Flora Croatica Database
- Website type: Biodiversity
- Website: hirc.botanic.hr/fcd
- Current status: Active

= Flora Croatica Database =

Online database of Croatian vascular flora

Flora Croatica Database (FCD) is an online biological database that documents the vascular plant diversity of Croatia, with recent expansions to bryophytes, algae and lichens. Maintained by the Faculty of Science, University of Zagreb, the database originated from botanical database efforts initiated in the early 1990s, and was later developed into an online bilingual system launched in 2004. The database is part of the Nature Protection Information System of Croatia, and serves as a resource for botanical research and biodiversity management. The platform is designed as an interactive, multi-user system that allows distributed data entry and management. As of 2026, its dataset includes more than 5000 species and subspecies in more than 1000 families, reflecting the diversity of Croatian flora. The database has become an internationally recognized source of verified data, with up to one million queries a year and up to 400 users per day.

== Overview ==
The Flora Croatica Database is designed as a comprehensive repository of information on plant species occurring in Croatia. The database is organized into multiple modules covering taxonomic classification and nomenclature, synonymy and authorship of taxa, name origins, geographic distribution (chorology), ecological characteristics, conservation status and threat assessment, alien species status, economic uses of plants, a photo archive, bibliographic references, herbarium records, and common names in multiple languages. The system also incorporates geospatial components, enabling mapping and spatial analysis of plant distributions. It is capable of handling various types of data, including numerical, textual, audio, and video content. Since its initial release, the database has undergone continuous updates and expansions, including revisions of modules related to non-native (allochthonous) and threatened species (Red Book). The system operates independently but is connected to national environmental information infrastructure, allowing data exchange with other biodiversity-related platforms.
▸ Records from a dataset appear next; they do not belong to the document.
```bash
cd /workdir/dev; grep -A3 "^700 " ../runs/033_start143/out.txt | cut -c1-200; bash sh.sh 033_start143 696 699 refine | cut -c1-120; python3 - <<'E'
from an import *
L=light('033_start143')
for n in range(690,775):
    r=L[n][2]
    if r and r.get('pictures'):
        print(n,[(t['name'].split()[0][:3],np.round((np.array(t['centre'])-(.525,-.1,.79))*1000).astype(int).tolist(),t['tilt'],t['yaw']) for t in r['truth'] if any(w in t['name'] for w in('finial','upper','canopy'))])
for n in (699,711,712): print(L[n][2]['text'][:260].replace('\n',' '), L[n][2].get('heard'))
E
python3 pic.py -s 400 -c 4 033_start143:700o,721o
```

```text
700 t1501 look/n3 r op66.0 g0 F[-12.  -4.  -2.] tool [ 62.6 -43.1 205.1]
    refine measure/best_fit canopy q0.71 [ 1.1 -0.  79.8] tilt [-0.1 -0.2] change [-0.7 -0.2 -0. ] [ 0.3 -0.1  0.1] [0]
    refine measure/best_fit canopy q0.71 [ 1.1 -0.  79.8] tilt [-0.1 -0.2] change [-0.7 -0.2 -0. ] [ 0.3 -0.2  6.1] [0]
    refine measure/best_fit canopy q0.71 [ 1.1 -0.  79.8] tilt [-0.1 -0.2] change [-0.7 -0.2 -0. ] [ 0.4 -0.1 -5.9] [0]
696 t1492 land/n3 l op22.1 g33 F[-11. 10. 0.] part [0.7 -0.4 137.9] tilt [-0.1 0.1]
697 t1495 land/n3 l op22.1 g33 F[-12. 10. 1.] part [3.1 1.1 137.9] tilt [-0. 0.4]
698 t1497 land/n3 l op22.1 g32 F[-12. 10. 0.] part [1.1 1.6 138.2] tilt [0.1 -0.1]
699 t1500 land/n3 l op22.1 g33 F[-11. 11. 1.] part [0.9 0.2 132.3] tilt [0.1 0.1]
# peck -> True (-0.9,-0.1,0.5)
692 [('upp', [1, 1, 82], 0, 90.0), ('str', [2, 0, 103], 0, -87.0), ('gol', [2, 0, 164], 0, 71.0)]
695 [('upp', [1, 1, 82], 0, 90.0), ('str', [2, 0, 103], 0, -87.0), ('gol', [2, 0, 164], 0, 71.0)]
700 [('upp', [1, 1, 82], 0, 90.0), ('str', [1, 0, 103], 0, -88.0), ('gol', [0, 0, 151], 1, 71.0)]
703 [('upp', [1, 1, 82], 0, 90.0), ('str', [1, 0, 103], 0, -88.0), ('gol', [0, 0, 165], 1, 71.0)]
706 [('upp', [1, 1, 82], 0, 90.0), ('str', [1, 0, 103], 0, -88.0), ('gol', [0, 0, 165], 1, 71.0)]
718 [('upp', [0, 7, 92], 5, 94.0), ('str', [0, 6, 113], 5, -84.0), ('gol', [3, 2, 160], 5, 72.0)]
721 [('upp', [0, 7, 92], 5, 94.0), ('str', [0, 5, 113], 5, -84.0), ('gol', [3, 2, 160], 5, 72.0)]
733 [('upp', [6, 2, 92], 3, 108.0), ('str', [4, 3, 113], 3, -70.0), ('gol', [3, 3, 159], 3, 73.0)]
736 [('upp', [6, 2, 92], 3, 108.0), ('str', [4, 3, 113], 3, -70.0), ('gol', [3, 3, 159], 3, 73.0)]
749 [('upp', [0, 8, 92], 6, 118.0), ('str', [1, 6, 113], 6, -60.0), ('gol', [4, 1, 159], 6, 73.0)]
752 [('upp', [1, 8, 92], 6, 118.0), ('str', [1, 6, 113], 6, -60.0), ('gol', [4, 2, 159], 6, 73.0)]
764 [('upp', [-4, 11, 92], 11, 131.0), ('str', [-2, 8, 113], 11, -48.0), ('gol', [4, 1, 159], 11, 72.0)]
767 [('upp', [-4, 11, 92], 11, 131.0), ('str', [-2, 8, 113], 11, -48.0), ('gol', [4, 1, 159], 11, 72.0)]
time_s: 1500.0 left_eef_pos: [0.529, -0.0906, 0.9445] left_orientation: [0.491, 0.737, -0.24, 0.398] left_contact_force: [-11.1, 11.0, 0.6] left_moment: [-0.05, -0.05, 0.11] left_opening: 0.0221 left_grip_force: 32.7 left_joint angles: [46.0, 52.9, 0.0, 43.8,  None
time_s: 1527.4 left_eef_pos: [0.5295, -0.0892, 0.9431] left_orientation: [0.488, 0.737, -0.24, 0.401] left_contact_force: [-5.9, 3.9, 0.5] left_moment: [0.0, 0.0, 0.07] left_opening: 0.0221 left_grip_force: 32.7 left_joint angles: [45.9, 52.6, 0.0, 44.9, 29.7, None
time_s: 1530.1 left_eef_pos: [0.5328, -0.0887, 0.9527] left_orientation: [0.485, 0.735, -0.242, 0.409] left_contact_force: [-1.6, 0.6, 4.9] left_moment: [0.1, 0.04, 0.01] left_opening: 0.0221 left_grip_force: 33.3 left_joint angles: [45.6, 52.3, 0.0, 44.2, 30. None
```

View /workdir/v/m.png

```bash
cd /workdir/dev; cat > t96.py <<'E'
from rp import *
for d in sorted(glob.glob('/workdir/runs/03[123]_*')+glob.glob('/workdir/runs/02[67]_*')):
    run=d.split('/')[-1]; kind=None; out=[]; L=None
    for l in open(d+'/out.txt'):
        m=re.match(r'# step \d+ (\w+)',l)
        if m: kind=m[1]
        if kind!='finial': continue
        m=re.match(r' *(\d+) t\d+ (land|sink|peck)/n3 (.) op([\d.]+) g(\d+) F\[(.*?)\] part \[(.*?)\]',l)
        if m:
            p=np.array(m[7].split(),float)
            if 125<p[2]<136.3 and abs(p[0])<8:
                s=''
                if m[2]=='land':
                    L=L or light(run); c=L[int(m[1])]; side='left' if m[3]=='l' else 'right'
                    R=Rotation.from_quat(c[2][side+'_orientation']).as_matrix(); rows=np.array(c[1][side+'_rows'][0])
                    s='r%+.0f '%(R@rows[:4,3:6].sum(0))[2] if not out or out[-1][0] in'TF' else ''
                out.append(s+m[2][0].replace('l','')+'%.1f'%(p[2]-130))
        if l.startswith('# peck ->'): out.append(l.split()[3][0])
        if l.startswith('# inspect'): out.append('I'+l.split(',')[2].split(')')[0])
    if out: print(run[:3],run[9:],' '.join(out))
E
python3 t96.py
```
The database is curated by professional botanists from various institutions, and it is used by a broad range of users, including individuals, public agencies, museums, educational and research institutions, and private companies, with collaborative agreements supporting shared data contribution and access. Generalized data are publicly available through an online interface and map viewer, while detailed datasets may require registration or authorization from relevant institutions.

As of late 2025, linking and reciprocal data contributions to Flora Croatica Database and the Global Biodiversity Information Facility (GBIF) and Biodiversity Atlas of Croatia (BioAtlas) is in its decisive phase.